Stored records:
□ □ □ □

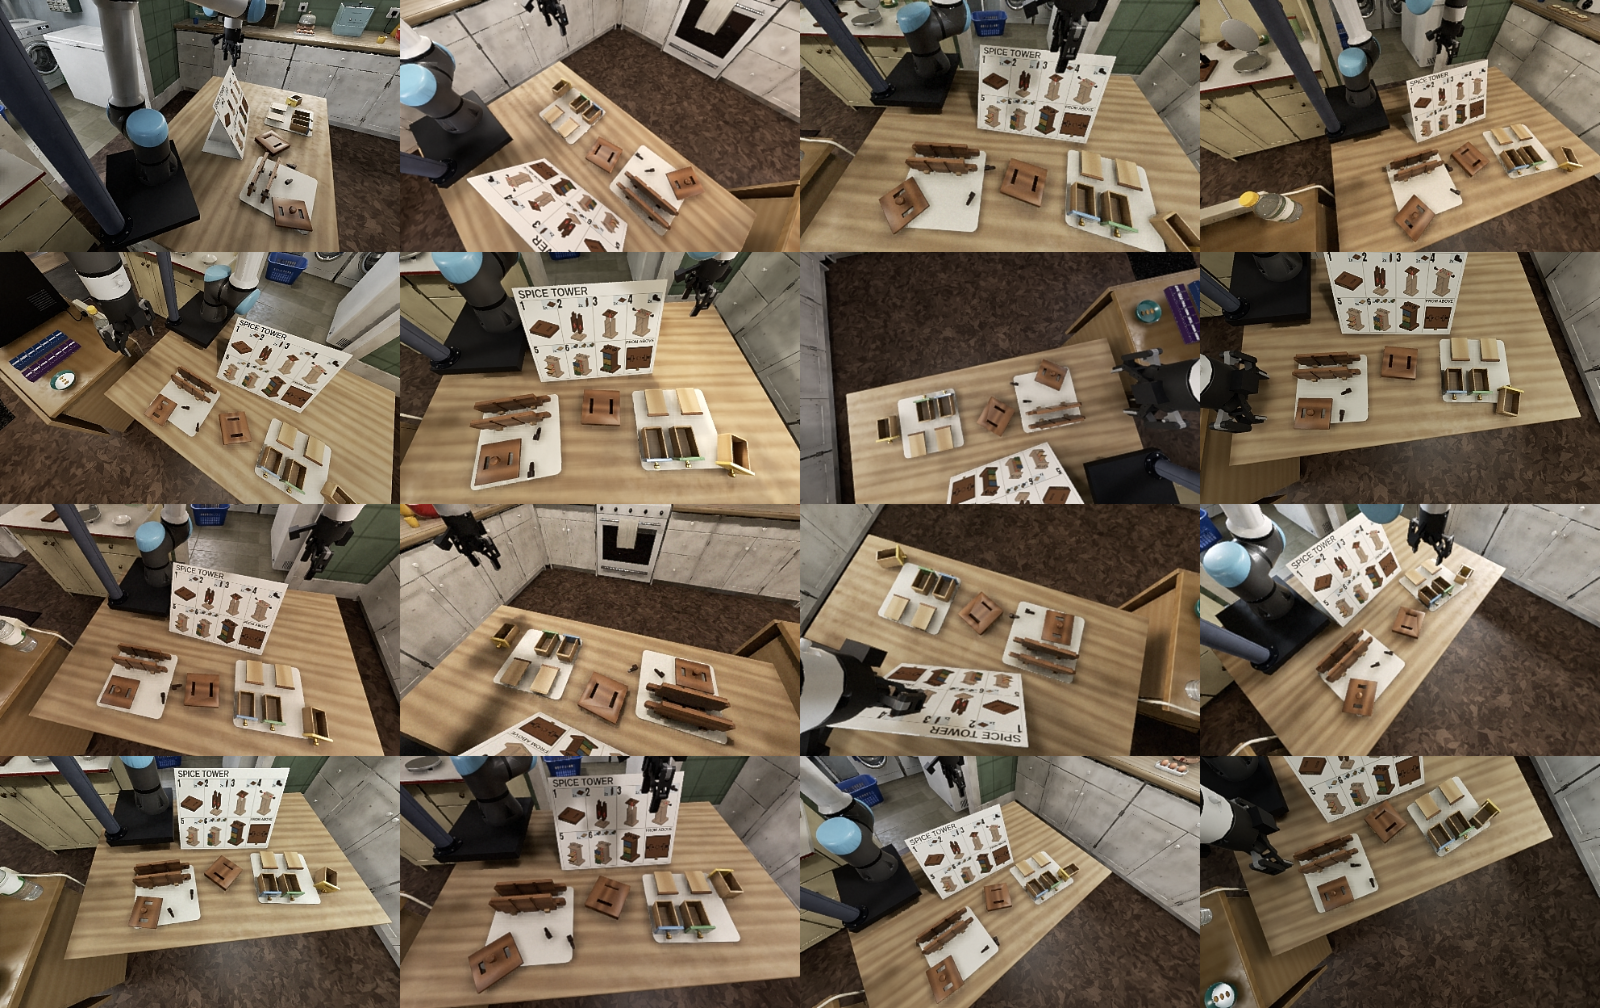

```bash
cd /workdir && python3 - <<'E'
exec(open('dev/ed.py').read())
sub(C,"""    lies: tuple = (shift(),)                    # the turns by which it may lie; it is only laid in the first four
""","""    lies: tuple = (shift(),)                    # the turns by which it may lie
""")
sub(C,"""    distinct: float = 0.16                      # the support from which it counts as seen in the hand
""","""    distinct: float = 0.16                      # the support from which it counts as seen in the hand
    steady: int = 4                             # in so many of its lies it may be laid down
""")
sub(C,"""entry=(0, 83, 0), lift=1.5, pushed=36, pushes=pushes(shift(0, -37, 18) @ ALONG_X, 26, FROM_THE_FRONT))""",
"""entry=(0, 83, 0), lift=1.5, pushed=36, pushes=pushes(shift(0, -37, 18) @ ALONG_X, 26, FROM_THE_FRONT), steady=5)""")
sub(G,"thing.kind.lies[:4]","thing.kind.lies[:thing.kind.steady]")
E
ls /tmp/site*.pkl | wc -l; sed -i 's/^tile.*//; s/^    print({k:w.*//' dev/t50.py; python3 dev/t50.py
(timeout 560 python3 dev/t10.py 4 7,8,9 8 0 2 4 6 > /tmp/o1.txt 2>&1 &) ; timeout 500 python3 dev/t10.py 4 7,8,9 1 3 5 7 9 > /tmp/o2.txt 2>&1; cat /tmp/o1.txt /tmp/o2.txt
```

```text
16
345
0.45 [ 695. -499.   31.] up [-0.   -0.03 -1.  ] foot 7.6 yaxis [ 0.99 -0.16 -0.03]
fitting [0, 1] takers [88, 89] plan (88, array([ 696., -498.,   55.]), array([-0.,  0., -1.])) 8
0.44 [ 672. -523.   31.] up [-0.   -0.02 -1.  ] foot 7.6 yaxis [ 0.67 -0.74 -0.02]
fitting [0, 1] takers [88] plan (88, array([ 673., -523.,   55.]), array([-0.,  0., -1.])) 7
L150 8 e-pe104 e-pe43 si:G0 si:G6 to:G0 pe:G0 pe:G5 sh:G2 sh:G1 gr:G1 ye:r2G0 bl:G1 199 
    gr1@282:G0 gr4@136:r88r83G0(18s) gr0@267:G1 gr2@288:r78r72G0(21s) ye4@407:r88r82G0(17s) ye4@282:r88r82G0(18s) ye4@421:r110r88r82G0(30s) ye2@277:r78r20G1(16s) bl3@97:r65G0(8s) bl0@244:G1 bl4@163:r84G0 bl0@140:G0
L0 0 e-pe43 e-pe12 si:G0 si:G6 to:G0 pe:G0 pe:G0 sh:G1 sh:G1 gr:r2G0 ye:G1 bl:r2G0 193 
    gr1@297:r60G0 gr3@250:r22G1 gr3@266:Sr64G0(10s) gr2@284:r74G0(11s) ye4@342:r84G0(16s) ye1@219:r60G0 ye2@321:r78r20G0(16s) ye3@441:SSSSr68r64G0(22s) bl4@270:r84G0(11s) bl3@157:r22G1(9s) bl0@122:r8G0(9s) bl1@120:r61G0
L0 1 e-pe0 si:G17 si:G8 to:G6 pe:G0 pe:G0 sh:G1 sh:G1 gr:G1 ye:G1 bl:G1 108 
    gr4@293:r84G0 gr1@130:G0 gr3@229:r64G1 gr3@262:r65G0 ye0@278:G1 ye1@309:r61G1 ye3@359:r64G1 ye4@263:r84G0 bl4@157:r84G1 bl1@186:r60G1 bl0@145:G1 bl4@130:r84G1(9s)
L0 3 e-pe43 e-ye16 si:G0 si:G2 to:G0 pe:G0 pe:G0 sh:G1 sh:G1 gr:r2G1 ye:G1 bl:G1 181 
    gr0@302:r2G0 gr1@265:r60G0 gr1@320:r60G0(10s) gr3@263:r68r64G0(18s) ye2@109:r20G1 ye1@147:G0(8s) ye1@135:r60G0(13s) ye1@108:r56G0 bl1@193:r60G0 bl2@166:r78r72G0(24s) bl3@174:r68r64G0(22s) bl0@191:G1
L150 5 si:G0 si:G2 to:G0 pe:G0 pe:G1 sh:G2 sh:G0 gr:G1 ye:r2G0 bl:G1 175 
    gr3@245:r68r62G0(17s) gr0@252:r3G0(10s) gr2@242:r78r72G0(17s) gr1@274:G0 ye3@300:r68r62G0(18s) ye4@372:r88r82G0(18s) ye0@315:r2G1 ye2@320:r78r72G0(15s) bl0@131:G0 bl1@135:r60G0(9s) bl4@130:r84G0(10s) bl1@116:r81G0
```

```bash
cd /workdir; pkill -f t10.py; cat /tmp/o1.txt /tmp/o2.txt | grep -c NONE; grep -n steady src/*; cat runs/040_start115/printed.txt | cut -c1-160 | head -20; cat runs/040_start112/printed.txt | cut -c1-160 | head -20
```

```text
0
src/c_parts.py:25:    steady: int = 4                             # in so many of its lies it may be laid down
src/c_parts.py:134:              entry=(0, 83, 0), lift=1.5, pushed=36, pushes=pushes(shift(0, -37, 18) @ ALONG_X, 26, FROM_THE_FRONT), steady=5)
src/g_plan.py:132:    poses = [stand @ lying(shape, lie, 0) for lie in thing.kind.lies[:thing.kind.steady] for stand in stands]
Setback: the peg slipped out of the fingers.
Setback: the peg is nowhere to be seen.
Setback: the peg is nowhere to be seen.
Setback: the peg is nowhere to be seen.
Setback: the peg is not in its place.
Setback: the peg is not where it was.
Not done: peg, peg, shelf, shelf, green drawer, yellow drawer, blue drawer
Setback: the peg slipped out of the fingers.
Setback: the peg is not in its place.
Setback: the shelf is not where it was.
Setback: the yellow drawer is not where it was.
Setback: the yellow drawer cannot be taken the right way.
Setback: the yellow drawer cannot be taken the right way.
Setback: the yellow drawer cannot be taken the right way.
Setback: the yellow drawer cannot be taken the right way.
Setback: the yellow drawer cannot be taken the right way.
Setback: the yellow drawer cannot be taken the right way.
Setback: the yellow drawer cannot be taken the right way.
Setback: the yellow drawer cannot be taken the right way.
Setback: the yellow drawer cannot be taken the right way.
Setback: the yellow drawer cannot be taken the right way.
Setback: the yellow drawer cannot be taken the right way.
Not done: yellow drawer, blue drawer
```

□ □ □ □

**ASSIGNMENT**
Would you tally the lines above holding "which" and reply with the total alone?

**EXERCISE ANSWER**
4